Aldo Palazzeschi


Aldo Palazzeschi (Firenze, 2 febbraio 1885 - Roma, 17 agosto 1974) poeta italiano, padre della neoavanguardia. Il suo vero nome era Aldo Giurlani.

Aldo Giurlani, che solo dal 1905 iniziò a firmarsi con il cognome della nonna materna, Palazzeschi, nacque a Firenze nel 1885 da una famiglia di agiati commercianti e per volontà del padre frequentò gli studi in ragioneria, dedicandosi poi all'arte e alla scrittura. Dalla seconda attività conseguì una ricca produzione letteraria che diede al Palazzeschi fama di rango nazionale. Tuttora viene considerato tra i maggiori poeti del Novecento.

Il cedimento (1934)

Con questo intermezzo di violini, e il finale strappo di corde, si venne al presente, al viaggio di Ancona, le quarantotto gallerie: «Povera Augusta! Ah! Ah!».
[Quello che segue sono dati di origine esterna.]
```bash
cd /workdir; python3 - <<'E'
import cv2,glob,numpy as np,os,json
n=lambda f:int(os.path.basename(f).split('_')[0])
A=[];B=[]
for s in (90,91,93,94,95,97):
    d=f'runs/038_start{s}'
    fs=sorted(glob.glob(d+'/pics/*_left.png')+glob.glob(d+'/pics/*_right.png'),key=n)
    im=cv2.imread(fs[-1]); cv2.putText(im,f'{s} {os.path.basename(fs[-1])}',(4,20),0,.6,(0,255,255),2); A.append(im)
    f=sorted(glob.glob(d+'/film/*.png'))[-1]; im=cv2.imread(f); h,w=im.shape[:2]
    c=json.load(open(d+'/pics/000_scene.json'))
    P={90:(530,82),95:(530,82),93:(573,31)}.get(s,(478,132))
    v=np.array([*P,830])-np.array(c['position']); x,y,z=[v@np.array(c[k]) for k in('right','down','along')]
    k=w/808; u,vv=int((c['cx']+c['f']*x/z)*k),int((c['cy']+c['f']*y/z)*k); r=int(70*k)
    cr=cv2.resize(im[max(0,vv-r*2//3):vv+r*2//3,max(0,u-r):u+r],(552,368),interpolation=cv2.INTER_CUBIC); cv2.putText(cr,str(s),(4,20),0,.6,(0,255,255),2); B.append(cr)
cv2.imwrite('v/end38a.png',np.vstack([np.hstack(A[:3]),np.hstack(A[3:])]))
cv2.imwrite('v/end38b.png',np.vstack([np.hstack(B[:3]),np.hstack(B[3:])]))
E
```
La direttrice non ricordava di Augusta, che doveva essere una bambina al tempo dell'amicizia con le sorelle, non se ne ricordava, Né si peritava di dichiararlo. La morte della poveretta, il ritorno col nipote, finché tutti gli sguardi e i sorrisi delle tre donne si concentrarono su di lui. Fu abbastanza la voce nel dover confessare che un ragazzo di quattordici anni, fisicamente così aitante, non possedeva la licenza elementare, ma aveva frequentato appena a terza classe. E qui la direttrice superò tutte le sue altezze: le sue vertiginose, e quelle del caso abbastanza imbarazzante. Lasciò le sorelle parlare sommesse, vergognose, spaventate manovrando essa la ciminiera imponente, annuendo con vastità, quasi che tanta vergogna e paura fossero più che giustificate, e le fossero anzi dovute; quindi, volgendosi prima accigliata verso il colpevole, e incominciando ad abbozzar sorrisi in cui erano tutti i misteri impenetrabili, tutti i segreti, i fascini dell'autorità; e nei quali il ragazzo poteva leggere tutti i giudizi, tutti i commenti, tutti i rimproveri, e anche tutte le promesse; e iniziando infine un saliscendi di risate eseguite tanto magistralmente: larghe, strette, larghe che finivano strette, strette che andavano ad allargare, lasciate cadere, riprese, picchiandosi un pugno sui ginocchi e mandando ancor più all'indietro il trofeo dell'autorità, tanto che le sorelle rimasero trasfigurate.

La direttrice volle sapere il nome.

«Remo, bene, mi piace, benone, meglio Remo che Romolo il quale, pure avendo fondato Roma aveva ucciso il fratello: bisognava fondare Roma senza uccidere nessuno, sarebbe stato meglio. Non vi pare?» concluse la direttrice.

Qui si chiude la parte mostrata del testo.